With the competition moving from an under-18 to an under-19 competition after missing games in 2020 due to the COVID-19 pandemic, sides are having the same captains coming back and similar squads.
Murray Bushrangers talent manager Mick Wilson is greeted by familiar faces this season, with Kate Adams back to co-captain the Bushrangers’ girls side, while plenty of the boys are also returning.
“It means there are two age brackets vying to do well and be in the running for the draft,” Wilson said.
“The top two age groups are eligible and that's the first time we've had that."
The Bushrangers will now have affiliations with Collingwood's and Richmond's VFL and VFLW sides, too, allowing juniors to line-up in senior sides in the revamped East Coast VFL competition.
“It's a really interesting dynamic, if they get a look at a player they're more likely to be interested (at the draft),” Wilson said.
He said the Bushrangers’ coaches and development sides didn't spend much time discussing the draft itself, especially after Zavier Maher — who was touted as a top-30 pick last year — was overlooked, but said missing out in a top-age year was no longer the be-all and end-all.

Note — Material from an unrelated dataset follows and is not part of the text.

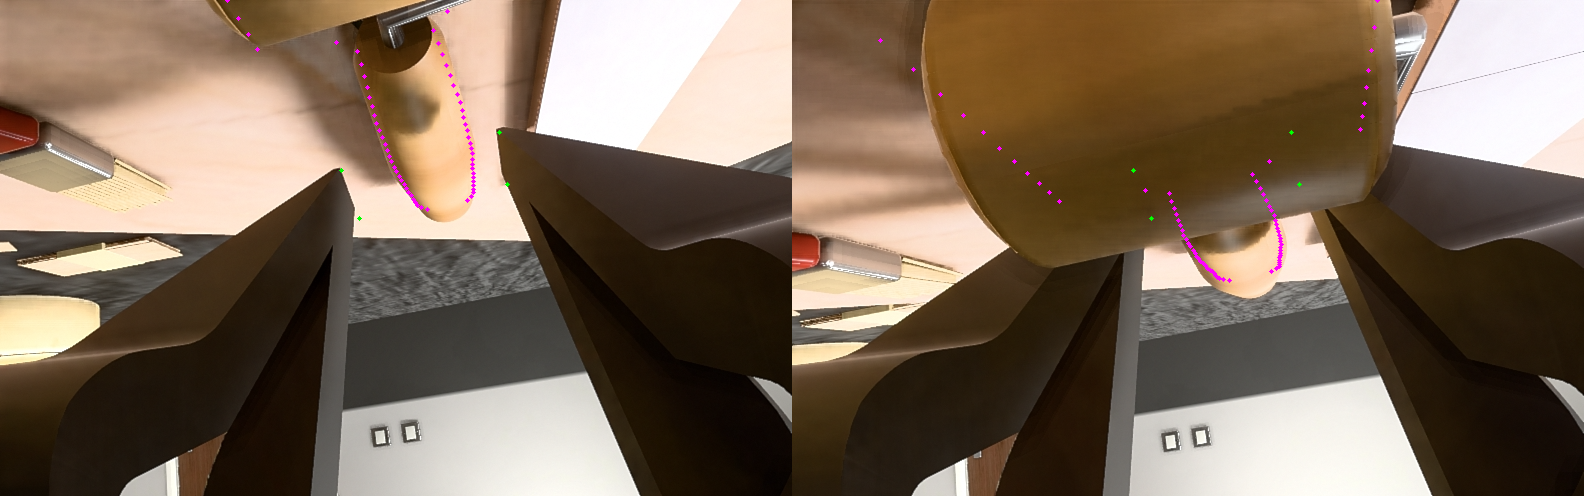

“People are being drafted well past their draft year now, the way it's evolved even up to 23 you can get picked up in the draft,” Wilson said.
The women's NAB League competition kicked off at the start of the AFLW season, and missing a game due to Victoria's snap five-day lockdown in February showed the Bushrangers would still need to be flexible.
“It'll be interesting to see the impact of COVID . . . but we think this group will be resilient enough,” he said.